A second problem was that of grey areas. Domestic work, for example, or caring for children or the elderly, has emerged as one such grey area in which the lines between (morally and legally) acceptable and un­acceptable practices are blurred.

There is also a serious difficulty to apply legislation. Migrants very often find themselves in complex political situations that make it very difficult for them to access legal remedies. Indeed their problematic status means they find it hard to fathom what rights and remedies they might have in the first place. It doesn’t help that labour exploitation can and often does occur on projects commissioned by public institutions.

There are numerous case studies that add value to the EUFRA report. Malta has the dubious honour of serving up two of these. Strangely, the case of Leisure Clothing is not mentioned. In the first, employers denounc­ed their third-country national workers to the police, having not paid them for months, to ensure their deportation and avoid payments.

The second takes us back to 2005 when a group of Indian men were hired by a Saudi Arabian contractor to work on a ‘large, government-funded infrastructural project’. They were very badly paid and their conditions were appalling. I’m beginning to wonder if ‘Mater Dei’ is the sickest christening joke in the history of humanity, but never mind.

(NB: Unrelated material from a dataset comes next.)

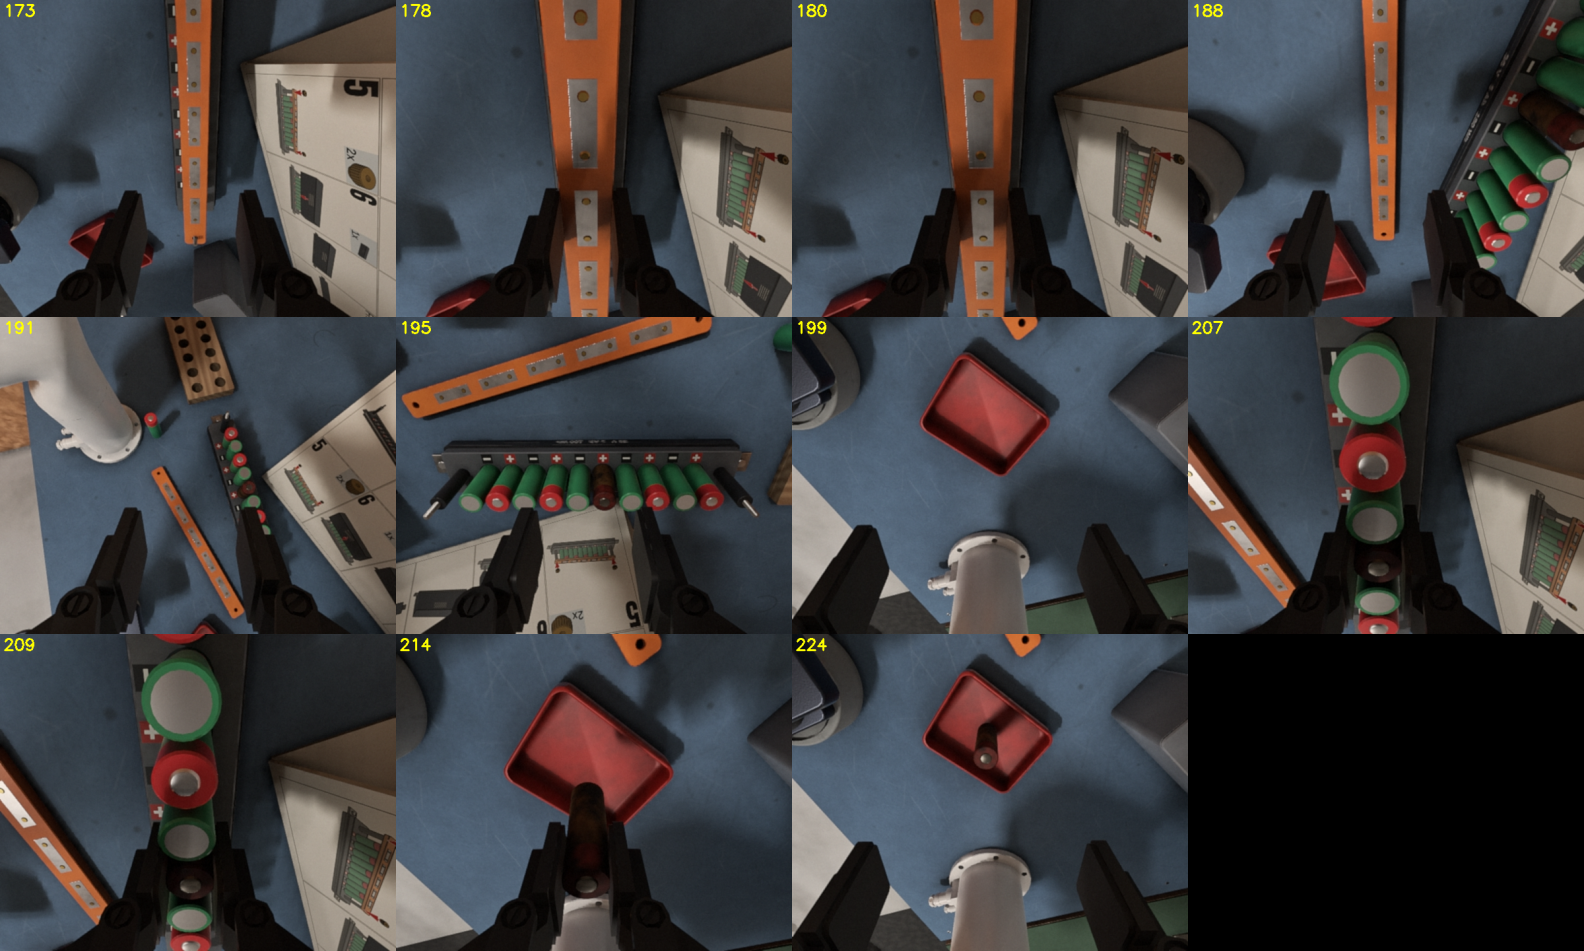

The rather more pressing matter is what to do about all of this. There is mention in the report of consumers making ‘informed decisions’ on which products and services they ought to buy, based on whether or not these products and services originate in exploitative situations.

I’m not entirely convinced. I’m a zealous believer in the market and its choices but I also think this is one area where market-based arguments are simply a case of the State abdicating its responsibility.

Do we rely on ‘informed decisions’ when it comes to, say, choosing where to build, or paying taxes? Of course not.

The reason why many of us enjoy decent salaries and working conditions has little to do with cleverness and assertiveness, or market demand. Rather, it’s down to a history of social contracts, and of politics and structures rooted in the State. Speaking for myself, I don’t think that my salary has anything to do with the huge market demand for anthropologists.

And yet we seem to think that workers’ rights are fait accompli. Even as thousands of workers suffer here and now, we drone on about the past, foreign lands, and our own middle class. And about grand projects that will make millionaires of all of us.